To make the green salsa, combine all the ingredients in a blender and blend until smooth. Refrigerate until ready to use.
To prepare the gypsy peppers, cut around the base of each stem the way you would with a pumpkin stem, and gently pull it out. Trim off the seeds and membranes. Clean off the tops, put them back on the peppers, and reserve.
For the stuffing, cut the kernels off the corn cobs. Heat the butter in a sauté pan over medium heat, being careful not to brown the butter. Sauté the shallot, garlic, and corn until just tender. Pour everything out onto a large plate to cool. In a large mixing bowl, combine the crabmeat, jalapeño, mayonnaise, salt, and pepper. Mix gently but well. When the corn mixture is cool, add it to the bowl and mix well.
Stuff each pepper gently with the crab mixture using a small spoon. Make sure you get some stuffing all the way to the bottom of the peppers and that you leave enough room to get their stems back on top securely, but don’t overstuff them, as the filling is rich and will expand a bit when hot. The peppers may be made to this point and refrigerated for several hours or as long as overnight, if you wrap them well.
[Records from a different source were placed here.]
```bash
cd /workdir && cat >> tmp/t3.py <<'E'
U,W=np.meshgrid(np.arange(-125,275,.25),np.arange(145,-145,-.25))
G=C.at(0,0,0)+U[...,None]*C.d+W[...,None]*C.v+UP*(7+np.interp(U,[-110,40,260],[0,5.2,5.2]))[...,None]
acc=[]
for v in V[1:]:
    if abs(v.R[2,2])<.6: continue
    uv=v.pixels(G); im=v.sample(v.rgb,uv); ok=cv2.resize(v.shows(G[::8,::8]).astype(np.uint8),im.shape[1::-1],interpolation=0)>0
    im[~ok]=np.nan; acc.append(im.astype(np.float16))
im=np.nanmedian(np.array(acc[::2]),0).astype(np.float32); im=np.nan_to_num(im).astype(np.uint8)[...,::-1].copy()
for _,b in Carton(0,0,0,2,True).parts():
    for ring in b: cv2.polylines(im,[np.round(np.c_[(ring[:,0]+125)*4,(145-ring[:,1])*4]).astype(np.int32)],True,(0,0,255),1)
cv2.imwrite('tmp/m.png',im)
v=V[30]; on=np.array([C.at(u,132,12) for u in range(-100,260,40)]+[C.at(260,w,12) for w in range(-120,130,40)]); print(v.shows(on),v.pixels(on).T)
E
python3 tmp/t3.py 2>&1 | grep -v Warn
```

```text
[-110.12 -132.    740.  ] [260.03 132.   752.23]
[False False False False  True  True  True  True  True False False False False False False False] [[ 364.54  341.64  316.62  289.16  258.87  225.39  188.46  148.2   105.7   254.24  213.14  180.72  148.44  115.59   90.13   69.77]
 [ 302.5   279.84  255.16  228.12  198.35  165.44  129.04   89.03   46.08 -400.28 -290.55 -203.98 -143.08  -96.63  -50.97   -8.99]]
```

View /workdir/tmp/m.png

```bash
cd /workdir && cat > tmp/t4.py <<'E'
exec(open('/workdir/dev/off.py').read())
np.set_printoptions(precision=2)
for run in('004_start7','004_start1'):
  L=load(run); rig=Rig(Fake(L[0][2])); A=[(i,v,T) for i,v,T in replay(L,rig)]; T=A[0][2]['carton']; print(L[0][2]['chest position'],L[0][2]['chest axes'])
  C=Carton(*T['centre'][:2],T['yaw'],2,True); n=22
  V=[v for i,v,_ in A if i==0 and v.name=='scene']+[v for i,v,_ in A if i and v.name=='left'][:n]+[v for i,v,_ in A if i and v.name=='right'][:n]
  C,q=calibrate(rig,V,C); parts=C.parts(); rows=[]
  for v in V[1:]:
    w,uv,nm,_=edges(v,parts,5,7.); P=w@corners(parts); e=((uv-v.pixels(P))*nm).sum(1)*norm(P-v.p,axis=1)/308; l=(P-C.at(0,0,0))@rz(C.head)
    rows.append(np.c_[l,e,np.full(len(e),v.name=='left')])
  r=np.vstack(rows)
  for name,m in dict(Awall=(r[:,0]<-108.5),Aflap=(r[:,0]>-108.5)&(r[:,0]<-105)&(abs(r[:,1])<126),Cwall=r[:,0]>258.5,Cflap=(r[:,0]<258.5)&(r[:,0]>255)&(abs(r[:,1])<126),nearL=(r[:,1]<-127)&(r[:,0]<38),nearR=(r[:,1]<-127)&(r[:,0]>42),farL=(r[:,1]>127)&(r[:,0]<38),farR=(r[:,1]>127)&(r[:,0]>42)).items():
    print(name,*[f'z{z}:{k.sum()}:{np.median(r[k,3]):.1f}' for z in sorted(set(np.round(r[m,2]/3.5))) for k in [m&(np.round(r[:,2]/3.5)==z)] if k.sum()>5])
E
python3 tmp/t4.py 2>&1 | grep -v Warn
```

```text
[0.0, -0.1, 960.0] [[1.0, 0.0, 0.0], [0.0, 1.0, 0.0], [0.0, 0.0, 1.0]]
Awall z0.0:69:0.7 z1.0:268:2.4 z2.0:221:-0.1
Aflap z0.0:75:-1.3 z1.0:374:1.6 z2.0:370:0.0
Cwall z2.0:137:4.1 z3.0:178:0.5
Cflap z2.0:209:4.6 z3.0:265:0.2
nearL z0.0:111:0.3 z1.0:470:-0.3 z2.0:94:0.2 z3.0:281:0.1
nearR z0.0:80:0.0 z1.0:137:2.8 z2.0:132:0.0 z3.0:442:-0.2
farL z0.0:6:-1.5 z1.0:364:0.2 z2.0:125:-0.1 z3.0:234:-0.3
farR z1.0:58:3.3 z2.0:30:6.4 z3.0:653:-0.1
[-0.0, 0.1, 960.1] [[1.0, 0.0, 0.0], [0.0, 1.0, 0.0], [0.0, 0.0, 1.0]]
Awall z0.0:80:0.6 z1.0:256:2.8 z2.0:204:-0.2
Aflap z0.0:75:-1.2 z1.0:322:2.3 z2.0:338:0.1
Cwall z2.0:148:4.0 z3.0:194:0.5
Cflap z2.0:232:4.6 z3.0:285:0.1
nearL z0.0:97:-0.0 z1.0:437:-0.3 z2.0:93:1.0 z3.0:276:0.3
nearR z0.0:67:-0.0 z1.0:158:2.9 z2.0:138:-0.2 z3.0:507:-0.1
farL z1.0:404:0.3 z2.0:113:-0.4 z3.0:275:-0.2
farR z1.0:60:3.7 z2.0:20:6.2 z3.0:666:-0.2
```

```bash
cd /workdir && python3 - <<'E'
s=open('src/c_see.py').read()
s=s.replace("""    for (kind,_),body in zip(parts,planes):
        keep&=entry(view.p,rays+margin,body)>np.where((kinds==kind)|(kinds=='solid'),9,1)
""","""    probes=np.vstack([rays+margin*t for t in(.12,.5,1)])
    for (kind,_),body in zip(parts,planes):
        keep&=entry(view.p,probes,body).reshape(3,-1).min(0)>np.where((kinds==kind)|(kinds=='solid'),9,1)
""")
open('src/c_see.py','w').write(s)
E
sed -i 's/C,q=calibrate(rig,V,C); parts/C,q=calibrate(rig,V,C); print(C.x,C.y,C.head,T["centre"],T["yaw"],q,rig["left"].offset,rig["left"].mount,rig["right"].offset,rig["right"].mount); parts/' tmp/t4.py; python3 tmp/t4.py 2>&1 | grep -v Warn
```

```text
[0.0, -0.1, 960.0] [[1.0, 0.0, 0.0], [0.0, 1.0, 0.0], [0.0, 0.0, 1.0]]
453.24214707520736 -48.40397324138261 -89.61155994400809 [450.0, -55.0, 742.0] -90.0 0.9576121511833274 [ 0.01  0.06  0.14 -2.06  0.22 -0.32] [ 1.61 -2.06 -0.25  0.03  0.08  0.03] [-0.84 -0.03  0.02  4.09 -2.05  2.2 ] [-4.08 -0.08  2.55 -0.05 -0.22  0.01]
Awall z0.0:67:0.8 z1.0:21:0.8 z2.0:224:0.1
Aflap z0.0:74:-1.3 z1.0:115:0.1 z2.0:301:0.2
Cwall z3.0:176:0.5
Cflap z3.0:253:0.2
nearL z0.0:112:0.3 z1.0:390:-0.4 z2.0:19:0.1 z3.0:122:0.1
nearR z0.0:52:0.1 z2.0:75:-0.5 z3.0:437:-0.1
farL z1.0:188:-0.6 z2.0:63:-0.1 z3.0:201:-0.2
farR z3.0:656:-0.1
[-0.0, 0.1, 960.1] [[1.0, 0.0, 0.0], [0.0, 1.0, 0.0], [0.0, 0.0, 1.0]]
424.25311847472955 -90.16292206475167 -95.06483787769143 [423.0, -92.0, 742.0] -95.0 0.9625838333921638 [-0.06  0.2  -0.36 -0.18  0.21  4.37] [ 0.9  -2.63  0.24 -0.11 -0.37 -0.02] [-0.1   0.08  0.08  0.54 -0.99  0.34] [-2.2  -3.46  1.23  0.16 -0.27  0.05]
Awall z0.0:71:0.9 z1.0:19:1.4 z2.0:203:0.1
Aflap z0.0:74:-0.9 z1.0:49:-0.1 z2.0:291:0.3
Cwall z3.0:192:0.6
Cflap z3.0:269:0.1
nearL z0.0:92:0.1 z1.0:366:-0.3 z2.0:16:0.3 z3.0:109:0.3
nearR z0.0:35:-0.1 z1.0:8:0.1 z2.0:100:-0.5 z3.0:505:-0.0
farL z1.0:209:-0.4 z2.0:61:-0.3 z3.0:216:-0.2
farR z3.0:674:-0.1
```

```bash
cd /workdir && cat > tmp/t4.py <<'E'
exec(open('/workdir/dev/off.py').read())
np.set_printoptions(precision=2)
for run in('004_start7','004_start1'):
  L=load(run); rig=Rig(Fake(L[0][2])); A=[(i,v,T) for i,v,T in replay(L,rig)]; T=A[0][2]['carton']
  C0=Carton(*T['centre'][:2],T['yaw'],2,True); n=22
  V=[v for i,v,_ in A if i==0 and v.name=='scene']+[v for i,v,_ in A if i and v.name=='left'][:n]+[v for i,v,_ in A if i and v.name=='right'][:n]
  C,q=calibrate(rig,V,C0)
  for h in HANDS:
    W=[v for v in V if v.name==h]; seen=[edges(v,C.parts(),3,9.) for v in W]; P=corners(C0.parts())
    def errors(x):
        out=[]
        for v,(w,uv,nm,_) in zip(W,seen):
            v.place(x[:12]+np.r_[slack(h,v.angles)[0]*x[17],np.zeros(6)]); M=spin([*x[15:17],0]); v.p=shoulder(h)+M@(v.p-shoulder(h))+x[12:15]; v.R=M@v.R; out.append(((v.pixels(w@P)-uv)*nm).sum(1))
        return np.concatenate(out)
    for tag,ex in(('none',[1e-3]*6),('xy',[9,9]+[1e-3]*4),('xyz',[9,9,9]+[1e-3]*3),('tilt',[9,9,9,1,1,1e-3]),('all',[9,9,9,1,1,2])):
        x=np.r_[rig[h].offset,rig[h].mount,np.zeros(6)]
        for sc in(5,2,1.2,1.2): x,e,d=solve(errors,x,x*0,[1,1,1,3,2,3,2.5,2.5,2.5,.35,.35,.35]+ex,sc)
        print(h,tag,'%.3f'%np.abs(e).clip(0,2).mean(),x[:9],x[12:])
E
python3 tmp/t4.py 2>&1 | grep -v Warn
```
To finish the peppers, fire up the grill, and when the coals have a nice white ash covering, place the peppers on the grill and cook 2 minutes, rotating them a quarter turn halfway through the cooking to get nice crosshatch grill marks. Turn the peppers over and do the same thing on the other side. Make sure the peppers are nicely caramelized and tender before you take them off the grill. To serve, place a pepper in the center of each plate; spoon out 3 to 4 tablespoons of the red salsa on 1 side and 3 to 4 tablespoons of the green salsa on the other. Garnish with a sprig of fresh cilantro and a sprinkle of toasted pumpkin seeds.